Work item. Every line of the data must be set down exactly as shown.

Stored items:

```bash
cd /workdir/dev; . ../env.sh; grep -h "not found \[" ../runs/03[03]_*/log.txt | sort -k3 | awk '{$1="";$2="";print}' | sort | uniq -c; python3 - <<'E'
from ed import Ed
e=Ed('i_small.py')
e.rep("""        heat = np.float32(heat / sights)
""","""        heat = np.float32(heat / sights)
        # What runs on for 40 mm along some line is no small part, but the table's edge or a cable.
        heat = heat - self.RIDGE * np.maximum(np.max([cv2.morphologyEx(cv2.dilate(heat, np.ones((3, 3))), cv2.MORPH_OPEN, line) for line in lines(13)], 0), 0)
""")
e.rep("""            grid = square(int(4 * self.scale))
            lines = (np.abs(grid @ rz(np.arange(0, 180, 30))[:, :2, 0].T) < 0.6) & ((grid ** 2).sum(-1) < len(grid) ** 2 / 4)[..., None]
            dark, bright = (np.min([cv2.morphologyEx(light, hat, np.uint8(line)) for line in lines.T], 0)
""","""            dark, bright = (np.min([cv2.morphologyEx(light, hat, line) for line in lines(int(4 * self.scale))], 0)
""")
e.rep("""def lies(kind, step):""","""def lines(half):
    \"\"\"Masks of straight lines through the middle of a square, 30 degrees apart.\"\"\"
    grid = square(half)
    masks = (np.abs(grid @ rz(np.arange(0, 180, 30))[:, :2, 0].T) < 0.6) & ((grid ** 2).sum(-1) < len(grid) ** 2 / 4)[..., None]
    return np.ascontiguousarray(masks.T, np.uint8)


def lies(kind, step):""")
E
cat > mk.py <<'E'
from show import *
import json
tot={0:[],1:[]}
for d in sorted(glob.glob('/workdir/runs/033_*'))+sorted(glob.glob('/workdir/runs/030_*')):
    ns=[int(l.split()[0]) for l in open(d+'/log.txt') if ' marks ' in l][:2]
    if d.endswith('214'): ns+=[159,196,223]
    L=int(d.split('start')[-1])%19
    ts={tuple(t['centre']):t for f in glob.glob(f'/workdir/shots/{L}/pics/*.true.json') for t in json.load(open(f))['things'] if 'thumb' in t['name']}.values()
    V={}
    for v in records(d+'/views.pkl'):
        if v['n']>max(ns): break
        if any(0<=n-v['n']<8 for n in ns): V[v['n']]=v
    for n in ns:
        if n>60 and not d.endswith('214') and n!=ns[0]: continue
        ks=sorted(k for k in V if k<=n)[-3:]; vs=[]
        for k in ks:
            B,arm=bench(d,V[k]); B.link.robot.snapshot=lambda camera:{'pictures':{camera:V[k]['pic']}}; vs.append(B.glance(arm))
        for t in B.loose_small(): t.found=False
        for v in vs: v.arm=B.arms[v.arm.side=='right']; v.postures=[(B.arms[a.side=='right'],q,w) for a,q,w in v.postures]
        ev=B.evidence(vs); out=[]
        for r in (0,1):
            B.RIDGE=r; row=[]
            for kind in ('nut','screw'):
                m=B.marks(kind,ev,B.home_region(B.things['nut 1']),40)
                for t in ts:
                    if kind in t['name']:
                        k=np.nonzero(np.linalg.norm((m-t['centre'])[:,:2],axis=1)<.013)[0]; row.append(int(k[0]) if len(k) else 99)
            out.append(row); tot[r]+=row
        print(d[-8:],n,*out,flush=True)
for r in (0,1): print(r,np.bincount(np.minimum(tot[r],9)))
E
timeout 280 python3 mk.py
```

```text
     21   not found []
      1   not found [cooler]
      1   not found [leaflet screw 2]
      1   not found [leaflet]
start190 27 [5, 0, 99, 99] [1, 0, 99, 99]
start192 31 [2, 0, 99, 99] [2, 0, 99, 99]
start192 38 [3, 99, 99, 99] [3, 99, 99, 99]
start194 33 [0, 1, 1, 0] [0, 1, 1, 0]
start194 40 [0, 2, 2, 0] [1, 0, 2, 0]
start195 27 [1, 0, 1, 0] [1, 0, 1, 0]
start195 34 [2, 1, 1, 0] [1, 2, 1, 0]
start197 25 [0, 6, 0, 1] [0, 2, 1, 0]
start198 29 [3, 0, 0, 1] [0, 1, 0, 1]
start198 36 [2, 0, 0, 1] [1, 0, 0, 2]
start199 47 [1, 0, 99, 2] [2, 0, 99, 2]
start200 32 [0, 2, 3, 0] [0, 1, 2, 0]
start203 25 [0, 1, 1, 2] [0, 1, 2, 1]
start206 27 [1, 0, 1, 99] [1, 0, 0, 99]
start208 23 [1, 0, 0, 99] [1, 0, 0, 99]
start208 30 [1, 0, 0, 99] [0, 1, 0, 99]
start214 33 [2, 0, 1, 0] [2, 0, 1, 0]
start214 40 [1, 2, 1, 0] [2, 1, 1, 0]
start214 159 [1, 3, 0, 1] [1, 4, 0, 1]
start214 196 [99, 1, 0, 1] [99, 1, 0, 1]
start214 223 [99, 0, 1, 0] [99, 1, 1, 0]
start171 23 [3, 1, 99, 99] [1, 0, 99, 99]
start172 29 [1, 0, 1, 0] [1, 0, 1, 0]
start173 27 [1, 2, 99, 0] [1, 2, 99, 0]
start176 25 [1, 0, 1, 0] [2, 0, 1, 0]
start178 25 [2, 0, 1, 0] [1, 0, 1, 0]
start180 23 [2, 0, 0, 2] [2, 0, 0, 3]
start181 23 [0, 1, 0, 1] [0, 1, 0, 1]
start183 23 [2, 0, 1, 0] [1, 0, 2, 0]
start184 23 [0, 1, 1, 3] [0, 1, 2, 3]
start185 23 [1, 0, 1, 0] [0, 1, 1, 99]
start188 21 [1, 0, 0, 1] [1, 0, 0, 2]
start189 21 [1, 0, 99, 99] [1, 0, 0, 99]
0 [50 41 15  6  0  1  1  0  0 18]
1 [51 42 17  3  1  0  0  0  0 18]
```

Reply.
```bash
cd /workdir/dev; . ../env.sh; grep -h "not found \[" ../runs/03[03]_*/log.txt | sort -k3 | awk '{$1="";$2="";print}' | sort | uniq -c; python3 - <<'E'
from ed import Ed
e=Ed('i_small.py')
e.rep("""        heat = np.float32(heat / sights)
""","""        heat = np.float32(heat / sights)
        # What runs on for 40 mm along some line is no small part, but the table's edge or a cable.
        heat = heat - self.RIDGE * np.maximum(np.max([cv2.morphologyEx(cv2.dilate(heat, np.ones((3, 3))), cv2.MORPH_OPEN, line) for line in lines(13)], 0), 0)
""")
e.rep("""            grid = square(int(4 * self.scale))
            lines = (np.abs(grid @ rz(np.arange(0, 180, 30))[:, :2, 0].T) < 0.6) & ((grid ** 2).sum(-1) < len(grid) ** 2 / 4)[..., None]
            dark, bright = (np.min([cv2.morphologyEx(light, hat, np.uint8(line)) for line in lines.T], 0)
""","""            dark, bright = (np.min([cv2.morphologyEx(light, hat, line) for line in lines(int(4 * self.scale))], 0)
""")
e.rep("""def lies(kind, step):""","""def lines(half):
    \"\"\"Masks of straight lines through the middle of a square, 30 degrees apart.\"\"\"
    grid = square(half)
    masks = (np.abs(grid @ rz(np.arange(0, 180, 30))[:, :2, 0].T) < 0.6) & ((grid ** 2).sum(-1) < len(grid) ** 2 / 4)[..., None]
    return np.ascontiguousarray(masks.T, np.uint8)


def lies(kind, step):""")
E
cat > mk.py <<'E'
from show import *
import json
tot={0:[],1:[]}
for d in sorted(glob.glob('/workdir/runs/033_*'))+sorted(glob.glob('/workdir/runs/030_*')):
    ns=[int(l.split()[0]) for l in open(d+'/log.txt') if ' marks ' in l][:2]
    if d.endswith('214'): ns+=[159,196,223]
    L=int(d.split('start')[-1])%19
    ts={tuple(t['centre']):t for f in glob.glob(f'/workdir/shots/{L}/pics/*.true.json') for t in json.load(open(f))['things'] if 'thumb' in t['name']}.values()
    V={}
    for v in records(d+'/views.pkl'):
        if v['n']>max(ns): break
        if any(0<=n-v['n']<8 for n in ns): V[v['n']]=v
    for n in ns:
        if n>60 and not d.endswith('214') and n!=ns[0]: continue
        ks=sorted(k for k in V if k<=n)[-3:]; vs=[]
        for k in ks:
            B,arm=bench(d,V[k]); B.link.robot.snapshot=lambda camera:{'pictures':{camera:V[k]['pic']}}; vs.append(B.glance(arm))
        for t in B.loose_small(): t.found=False
        for v in vs: v.arm=B.arms[v.arm.side=='right']; v.postures=[(B.arms[a.side=='right'],q,w) for a,q,w in v.postures]
        ev=B.evidence(vs); out=[]
        for r in (0,1):
            B.RIDGE=r; row=[]
            for kind in ('nut','screw'):
                m=B.marks(kind,ev,B.home_region(B.things['nut 1']),40)
                for t in ts:
                    if kind in t['name']:
                        k=np.nonzero(np.linalg.norm((m-t['centre'])[:,:2],axis=1)<.013)[0]; row.append(int(k[0]) if len(k) else 99)
            out.append(row); tot[r]+=row
        print(d[-8:],n,*out,flush=True)
for r in (0,1): print(r,np.bincount(np.minimum(tot[r],9)))
E
timeout 280 python3 mk.py
```

```text
     21   not found []
      1   not found [cooler]
      1   not found [leaflet screw 2]
      1   not found [leaflet]
start190 27 [5, 0, 99, 99] [1, 0, 99, 99]
start192 31 [2, 0, 99, 99] [2, 0, 99, 99]
start192 38 [3, 99, 99, 99] [3, 99, 99, 99]
start194 33 [0, 1, 1, 0] [0, 1, 1, 0]
start194 40 [0, 2, 2, 0] [1, 0, 2, 0]
start195 27 [1, 0, 1, 0] [1, 0, 1, 0]
start195 34 [2, 1, 1, 0] [1, 2, 1, 0]
start197 25 [0, 6, 0, 1] [0, 2, 1, 0]
start198 29 [3, 0, 0, 1] [0, 1, 0, 1]
start198 36 [2, 0, 0, 1] [1, 0, 0, 2]
start199 47 [1, 0, 99, 2] [2, 0, 99, 2]
start200 32 [0, 2, 3, 0] [0, 1, 2, 0]
start203 25 [0, 1, 1, 2] [0, 1, 2, 1]
start206 27 [1, 0, 1, 99] [1, 0, 0, 99]
start208 23 [1, 0, 0, 99] [1, 0, 0, 99]
start208 30 [1, 0, 0, 99] [0, 1, 0, 99]
start214 33 [2, 0, 1, 0] [2, 0, 1, 0]
start214 40 [1, 2, 1, 0] [2, 1, 1, 0]
start214 159 [1, 3, 0, 1] [1, 4, 0, 1]
start214 196 [99, 1, 0, 1] [99, 1, 0, 1]
start214 223 [99, 0, 1, 0] [99, 1, 1, 0]
start171 23 [3, 1, 99, 99] [1, 0, 99, 99]
start172 29 [1, 0, 1, 0] [1, 0, 1, 0]
start173 27 [1, 2, 99, 0] [1, 2, 99, 0]
start176 25 [1, 0, 1, 0] [2, 0, 1, 0]
start178 25 [2, 0, 1, 0] [1, 0, 1, 0]
start180 23 [2, 0, 0, 2] [2, 0, 0, 3]
start181 23 [0, 1, 0, 1] [0, 1, 0, 1]
start183 23 [2, 0, 1, 0] [1, 0, 2, 0]
start184 23 [0, 1, 1, 3] [0, 1, 2, 3]
start185 23 [1, 0, 1, 0] [0, 1, 1, 99]
start188 21 [1, 0, 0, 1] [1, 0, 0, 2]
start189 21 [1, 0, 99, 99] [1, 0, 0, 99]
0 [50 41 15  6  0  1  1  0  0 18]
1 [51 42 17  3  1  0  0  0  0 18]
```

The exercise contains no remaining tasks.